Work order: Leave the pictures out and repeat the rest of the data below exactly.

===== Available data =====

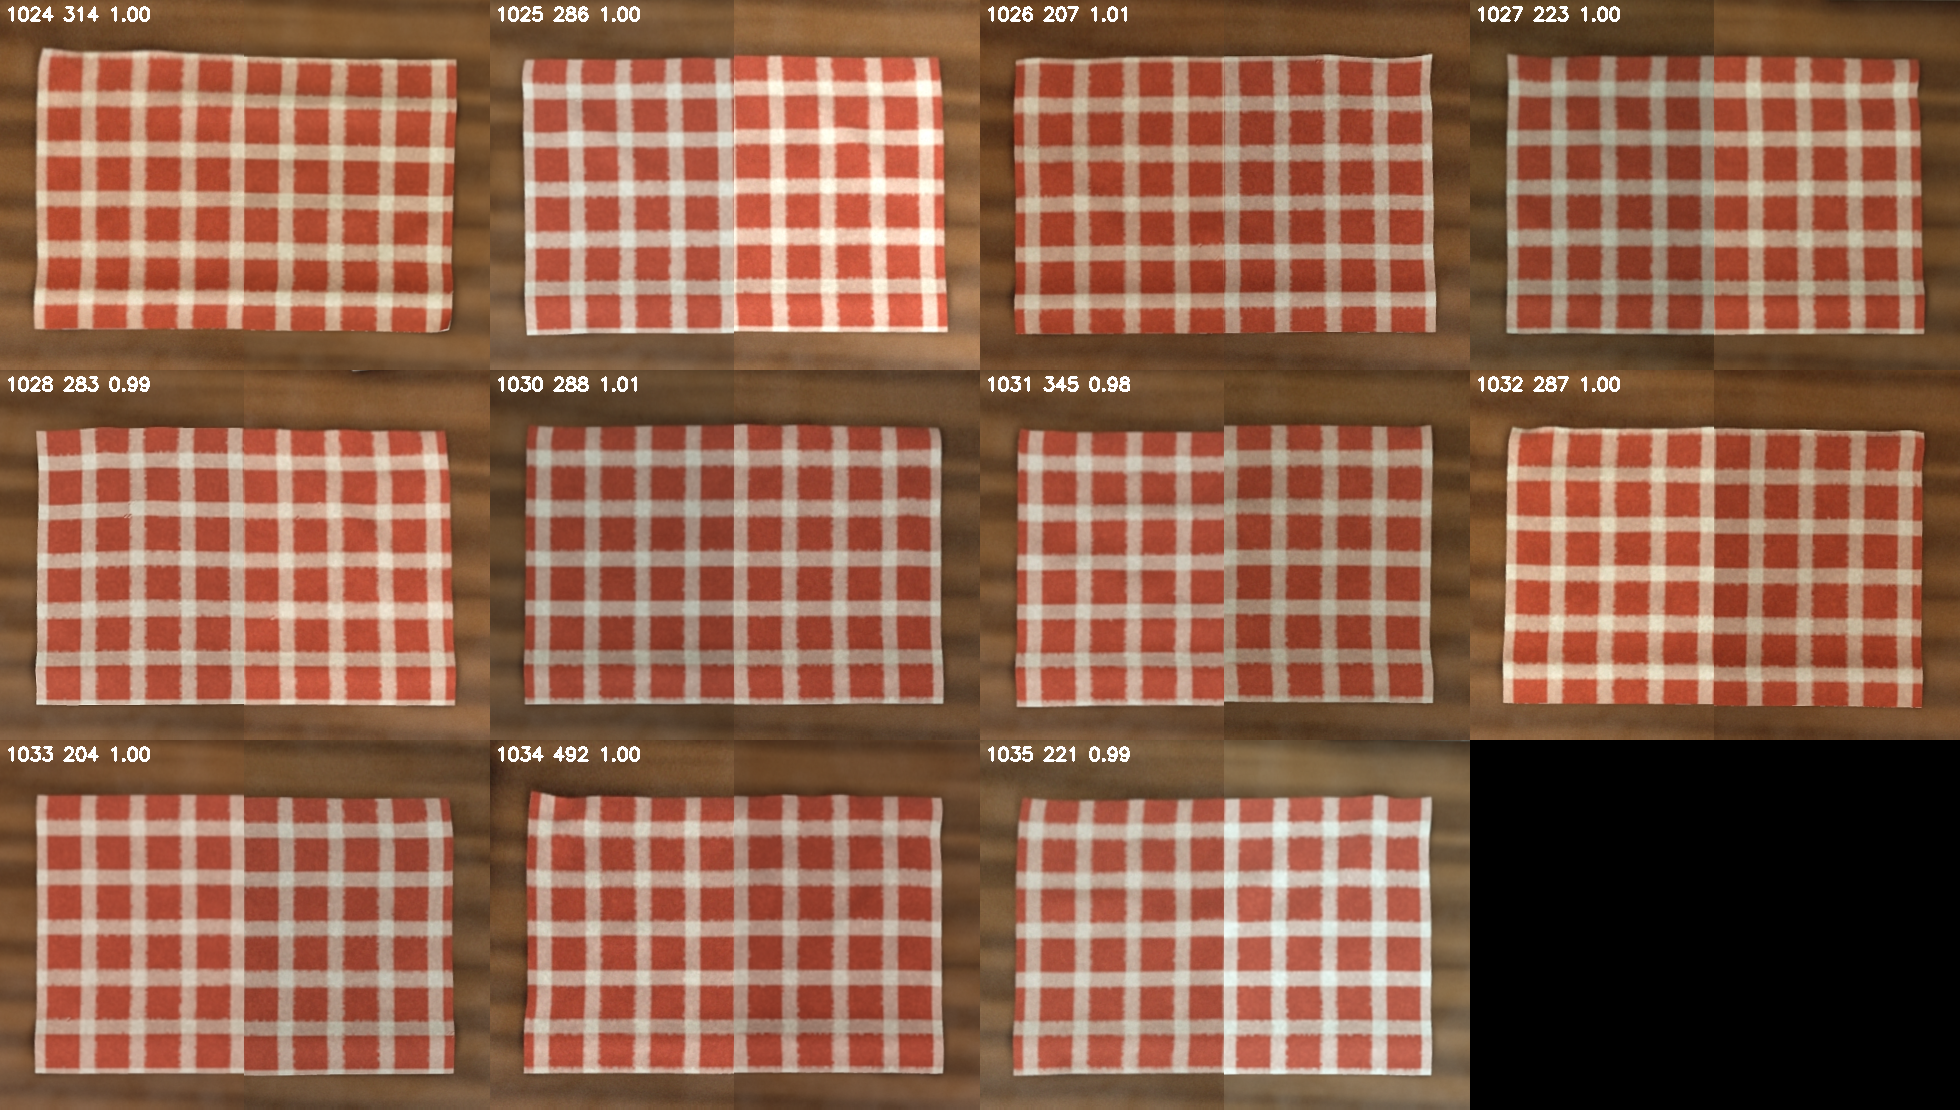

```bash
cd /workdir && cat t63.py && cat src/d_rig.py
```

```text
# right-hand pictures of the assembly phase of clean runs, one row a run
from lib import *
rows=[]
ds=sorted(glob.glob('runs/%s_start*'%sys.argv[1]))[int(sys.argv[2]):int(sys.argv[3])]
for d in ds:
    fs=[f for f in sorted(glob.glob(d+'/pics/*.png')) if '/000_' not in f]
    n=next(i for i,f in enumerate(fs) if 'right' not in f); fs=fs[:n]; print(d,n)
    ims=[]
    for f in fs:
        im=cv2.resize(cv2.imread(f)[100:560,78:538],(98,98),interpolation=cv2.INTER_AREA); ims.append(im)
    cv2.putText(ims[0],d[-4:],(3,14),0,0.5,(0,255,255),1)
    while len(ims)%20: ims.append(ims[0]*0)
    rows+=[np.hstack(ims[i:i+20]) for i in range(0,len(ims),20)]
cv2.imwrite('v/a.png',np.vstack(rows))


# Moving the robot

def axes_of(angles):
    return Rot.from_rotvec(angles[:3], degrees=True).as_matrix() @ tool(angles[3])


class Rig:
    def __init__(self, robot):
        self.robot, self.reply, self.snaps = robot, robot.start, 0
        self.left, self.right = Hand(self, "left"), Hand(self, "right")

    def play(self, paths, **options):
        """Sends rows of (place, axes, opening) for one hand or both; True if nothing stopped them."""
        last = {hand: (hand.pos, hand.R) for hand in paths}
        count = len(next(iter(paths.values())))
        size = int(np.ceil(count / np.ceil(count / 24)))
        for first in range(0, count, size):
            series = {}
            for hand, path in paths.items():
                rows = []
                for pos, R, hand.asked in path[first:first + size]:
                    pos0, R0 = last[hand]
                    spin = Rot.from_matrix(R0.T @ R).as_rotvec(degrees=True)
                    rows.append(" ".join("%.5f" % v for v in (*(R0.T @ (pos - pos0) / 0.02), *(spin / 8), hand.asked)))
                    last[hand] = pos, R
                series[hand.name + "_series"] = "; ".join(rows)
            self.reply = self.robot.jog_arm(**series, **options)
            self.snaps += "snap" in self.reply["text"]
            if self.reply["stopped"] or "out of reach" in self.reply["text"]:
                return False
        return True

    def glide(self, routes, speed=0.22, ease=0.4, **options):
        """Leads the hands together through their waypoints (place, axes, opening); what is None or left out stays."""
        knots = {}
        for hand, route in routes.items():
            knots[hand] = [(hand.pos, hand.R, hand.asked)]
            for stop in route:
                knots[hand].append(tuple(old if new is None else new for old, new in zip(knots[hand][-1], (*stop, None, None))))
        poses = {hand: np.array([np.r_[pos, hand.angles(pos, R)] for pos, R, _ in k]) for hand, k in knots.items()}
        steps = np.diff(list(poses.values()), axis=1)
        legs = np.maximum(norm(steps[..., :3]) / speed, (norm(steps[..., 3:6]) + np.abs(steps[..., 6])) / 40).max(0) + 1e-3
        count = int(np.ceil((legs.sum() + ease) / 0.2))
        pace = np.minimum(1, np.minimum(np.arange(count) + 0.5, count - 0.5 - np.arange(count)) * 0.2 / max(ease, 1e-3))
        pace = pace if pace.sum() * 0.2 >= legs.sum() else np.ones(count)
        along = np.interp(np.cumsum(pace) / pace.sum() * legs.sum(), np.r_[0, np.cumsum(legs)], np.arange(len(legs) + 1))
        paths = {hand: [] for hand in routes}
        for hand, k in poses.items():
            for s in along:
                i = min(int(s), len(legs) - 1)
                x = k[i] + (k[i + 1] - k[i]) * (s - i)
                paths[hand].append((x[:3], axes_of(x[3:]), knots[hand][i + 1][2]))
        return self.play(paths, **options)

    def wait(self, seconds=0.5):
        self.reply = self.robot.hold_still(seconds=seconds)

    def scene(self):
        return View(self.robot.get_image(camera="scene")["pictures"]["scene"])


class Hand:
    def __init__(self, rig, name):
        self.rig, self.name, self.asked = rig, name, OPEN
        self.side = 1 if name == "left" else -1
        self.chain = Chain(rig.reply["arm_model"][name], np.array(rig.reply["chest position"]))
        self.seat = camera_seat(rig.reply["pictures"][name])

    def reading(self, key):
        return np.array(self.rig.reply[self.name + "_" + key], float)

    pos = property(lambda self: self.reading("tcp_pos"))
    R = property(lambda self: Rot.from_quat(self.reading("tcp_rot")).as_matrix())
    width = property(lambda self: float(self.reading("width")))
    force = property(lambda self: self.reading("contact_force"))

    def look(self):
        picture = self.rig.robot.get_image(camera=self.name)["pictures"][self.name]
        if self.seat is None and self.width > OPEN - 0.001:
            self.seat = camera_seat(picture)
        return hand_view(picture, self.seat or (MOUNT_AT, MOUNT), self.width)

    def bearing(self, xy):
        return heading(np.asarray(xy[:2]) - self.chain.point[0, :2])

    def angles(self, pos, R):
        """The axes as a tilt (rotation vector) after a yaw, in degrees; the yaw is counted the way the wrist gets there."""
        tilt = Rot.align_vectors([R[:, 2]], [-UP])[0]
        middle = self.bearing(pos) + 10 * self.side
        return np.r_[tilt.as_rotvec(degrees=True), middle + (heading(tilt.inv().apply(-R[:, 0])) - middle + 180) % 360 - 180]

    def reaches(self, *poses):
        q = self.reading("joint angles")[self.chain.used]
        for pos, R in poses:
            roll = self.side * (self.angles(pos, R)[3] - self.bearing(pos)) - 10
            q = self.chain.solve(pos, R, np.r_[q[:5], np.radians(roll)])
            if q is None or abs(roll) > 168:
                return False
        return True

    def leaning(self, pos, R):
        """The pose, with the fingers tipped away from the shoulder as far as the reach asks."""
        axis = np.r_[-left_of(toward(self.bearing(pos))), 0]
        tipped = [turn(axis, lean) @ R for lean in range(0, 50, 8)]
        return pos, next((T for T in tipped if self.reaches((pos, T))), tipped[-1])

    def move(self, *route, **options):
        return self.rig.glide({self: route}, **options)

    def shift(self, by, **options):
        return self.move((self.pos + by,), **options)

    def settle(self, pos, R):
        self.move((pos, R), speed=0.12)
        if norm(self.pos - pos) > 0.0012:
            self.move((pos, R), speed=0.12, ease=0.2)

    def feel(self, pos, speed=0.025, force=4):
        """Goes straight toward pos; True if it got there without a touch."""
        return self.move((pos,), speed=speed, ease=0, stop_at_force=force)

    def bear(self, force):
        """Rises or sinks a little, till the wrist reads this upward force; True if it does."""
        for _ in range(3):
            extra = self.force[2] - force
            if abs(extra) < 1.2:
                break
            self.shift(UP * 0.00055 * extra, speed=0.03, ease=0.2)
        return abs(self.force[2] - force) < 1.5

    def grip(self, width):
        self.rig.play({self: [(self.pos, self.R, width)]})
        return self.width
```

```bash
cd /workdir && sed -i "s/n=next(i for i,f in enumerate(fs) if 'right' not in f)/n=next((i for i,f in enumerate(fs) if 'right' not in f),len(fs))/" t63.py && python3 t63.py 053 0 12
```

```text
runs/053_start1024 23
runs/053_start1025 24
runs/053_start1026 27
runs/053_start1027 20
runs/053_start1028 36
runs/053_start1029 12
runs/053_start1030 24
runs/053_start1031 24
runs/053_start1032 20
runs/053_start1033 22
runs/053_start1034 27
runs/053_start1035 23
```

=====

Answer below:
```bash
cd /workdir && cat t63.py && cat src/d_rig.py
```

```text
# right-hand pictures of the assembly phase of clean runs, one row a run
from lib import *
rows=[]
ds=sorted(glob.glob('runs/%s_start*'%sys.argv[1]))[int(sys.argv[2]):int(sys.argv[3])]
for d in ds:
    fs=[f for f in sorted(glob.glob(d+'/pics/*.png')) if '/000_' not in f]
    n=next(i for i,f in enumerate(fs) if 'right' not in f); fs=fs[:n]; print(d,n)
    ims=[]
    for f in fs:
        im=cv2.resize(cv2.imread(f)[100:560,78:538],(98,98),interpolation=cv2.INTER_AREA); ims.append(im)
    cv2.putText(ims[0],d[-4:],(3,14),0,0.5,(0,255,255),1)
    while len(ims)%20: ims.append(ims[0]*0)
    rows+=[np.hstack(ims[i:i+20]) for i in range(0,len(ims),20)]
cv2.imwrite('v/a.png',np.vstack(rows))


# Moving the robot

def axes_of(angles):
    return Rot.from_rotvec(angles[:3], degrees=True).as_matrix() @ tool(angles[3])


class Rig:
    def __init__(self, robot):
        self.robot, self.reply, self.snaps = robot, robot.start, 0
        self.left, self.right = Hand(self, "left"), Hand(self, "right")

    def play(self, paths, **options):
        """Sends rows of (place, axes, opening) for one hand or both; True if nothing stopped them."""
        last = {hand: (hand.pos, hand.R) for hand in paths}
        count = len(next(iter(paths.values())))
        size = int(np.ceil(count / np.ceil(count / 24)))
        for first in range(0, count, size):
            series = {}
            for hand, path in paths.items():
                rows = []
                for pos, R, hand.asked in path[first:first + size]:
                    pos0, R0 = last[hand]
                    spin = Rot.from_matrix(R0.T @ R).as_rotvec(degrees=True)
                    rows.append(" ".join("%.5f" % v for v in (*(R0.T @ (pos - pos0) / 0.02), *(spin / 8), hand.asked)))
                    last[hand] = pos, R
                series[hand.name + "_series"] = "; ".join(rows)
            self.reply = self.robot.jog_arm(**series, **options)
            self.snaps += "snap" in self.reply["text"]
            if self.reply["stopped"] or "out of reach" in self.reply["text"]:
                return False
        return True

    def glide(self, routes, speed=0.22, ease=0.4, **options):
        """Leads the hands together through their waypoints (place, axes, opening); what is None or left out stays."""
        knots = {}
        for hand, route in routes.items():
            knots[hand] = [(hand.pos, hand.R, hand.asked)]
            for stop in route:
                knots[hand].append(tuple(old if new is None else new for old, new in zip(knots[hand][-1], (*stop, None, None))))
        poses = {hand: np.array([np.r_[pos, hand.angles(pos, R)] for pos, R, _ in k]) for hand, k in knots.items()}
        steps = np.diff(list(poses.values()), axis=1)
        legs = np.maximum(norm(steps[..., :3]) / speed, (norm(steps[..., 3:6]) + np.abs(steps[..., 6])) / 40).max(0) + 1e-3
        count = int(np.ceil((legs.sum() + ease) / 0.2))
        pace = np.minimum(1, np.minimum(np.arange(count) + 0.5, count - 0.5 - np.arange(count)) * 0.2 / max(ease, 1e-3))
        pace = pace if pace.sum() * 0.2 >= legs.sum() else np.ones(count)
        along = np.interp(np.cumsum(pace) / pace.sum() * legs.sum(), np.r_[0, np.cumsum(legs)], np.arange(len(legs) + 1))
        paths = {hand: [] for hand in routes}
        for hand, k in poses.items():
            for s in along:
                i = min(int(s), len(legs) - 1)
                x = k[i] + (k[i + 1] - k[i]) * (s - i)
                paths[hand].append((x[:3], axes_of(x[3:]), knots[hand][i + 1][2]))
        return self.play(paths, **options)

    def wait(self, seconds=0.5):
        self.reply = self.robot.hold_still(seconds=seconds)

    def scene(self):
        return View(self.robot.get_image(camera="scene")["pictures"]["scene"])


class Hand:
    def __init__(self, rig, name):
        self.rig, self.name, self.asked = rig, name, OPEN
        self.side = 1 if name == "left" else -1
        self.chain = Chain(rig.reply["arm_model"][name], np.array(rig.reply["chest position"]))
        self.seat = camera_seat(rig.reply["pictures"][name])

    def reading(self, key):
        return np.array(self.rig.reply[self.name + "_" + key], float)

    pos = property(lambda self: self.reading("tcp_pos"))
    R = property(lambda self: Rot.from_quat(self.reading("tcp_rot")).as_matrix())
    width = property(lambda self: float(self.reading("width")))
    force = property(lambda self: self.reading("contact_force"))

    def look(self):
        picture = self.rig.robot.get_image(camera=self.name)["pictures"][self.name]
        if self.seat is None and self.width > OPEN - 0.001:
            self.seat = camera_seat(picture)
        return hand_view(picture, self.seat or (MOUNT_AT, MOUNT), self.width)

    def bearing(self, xy):
        return heading(np.asarray(xy[:2]) - self.chain.point[0, :2])

    def angles(self, pos, R):
        """The axes as a tilt (rotation vector) after a yaw, in degrees; the yaw is counted the way the wrist gets there."""
        tilt = Rot.align_vectors([R[:, 2]], [-UP])[0]
        middle = self.bearing(pos) + 10 * self.side
        return np.r_[tilt.as_rotvec(degrees=True), middle + (heading(tilt.inv().apply(-R[:, 0])) - middle + 180) % 360 - 180]

    def reaches(self, *poses):
        q = self.reading("joint angles")[self.chain.used]
        for pos, R in poses:
            roll = self.side * (self.angles(pos, R)[3] - self.bearing(pos)) - 10
            q = self.chain.solve(pos, R, np.r_[q[:5], np.radians(roll)])
            if q is None or abs(roll) > 168:
                return False
        return True

    def leaning(self, pos, R):
        """The pose, with the fingers tipped away from the shoulder as far as the reach asks."""
        axis = np.r_[-left_of(toward(self.bearing(pos))), 0]
        tipped = [turn(axis, lean) @ R for lean in range(0, 50, 8)]
        return pos, next((T for T in tipped if self.reaches((pos, T))), tipped[-1])

    def move(self, *route, **options):
        return self.rig.glide({self: route}, **options)

    def shift(self, by, **options):
        return self.move((self.pos + by,), **options)

    def settle(self, pos, R):
        self.move((pos, R), speed=0.12)
        if norm(self.pos - pos) > 0.0012:
            self.move((pos, R), speed=0.12, ease=0.2)

    def feel(self, pos, speed=0.025, force=4):
        """Goes straight toward pos; True if it got there without a touch."""
        return self.move((pos,), speed=speed, ease=0, stop_at_force=force)

    def bear(self, force):
        """Rises or sinks a little, till the wrist reads this upward force; True if it does."""
        for _ in range(3):
            extra = self.force[2] - force
            if abs(extra) < 1.2:
                break
            self.shift(UP * 0.00055 * extra, speed=0.03, ease=0.2)
        return abs(self.force[2] - force) < 1.5

    def grip(self, width):
        self.rig.play({self: [(self.pos, self.R, width)]})
        return self.width
```

```bash
cd /workdir && sed -i "s/n=next(i for i,f in enumerate(fs) if 'right' not in f)/n=next((i for i,f in enumerate(fs) if 'right' not in f),len(fs))/" t63.py && python3 t63.py 053 0 12
```

```text
runs/053_start1024 23
runs/053_start1025 24
runs/053_start1026 27
runs/053_start1027 20
runs/053_start1028 36
runs/053_start1029 12
runs/053_start1030 24
runs/053_start1031 24
runs/053_start1032 20
runs/053_start1033 22
runs/053_start1034 27
runs/053_start1035 23
```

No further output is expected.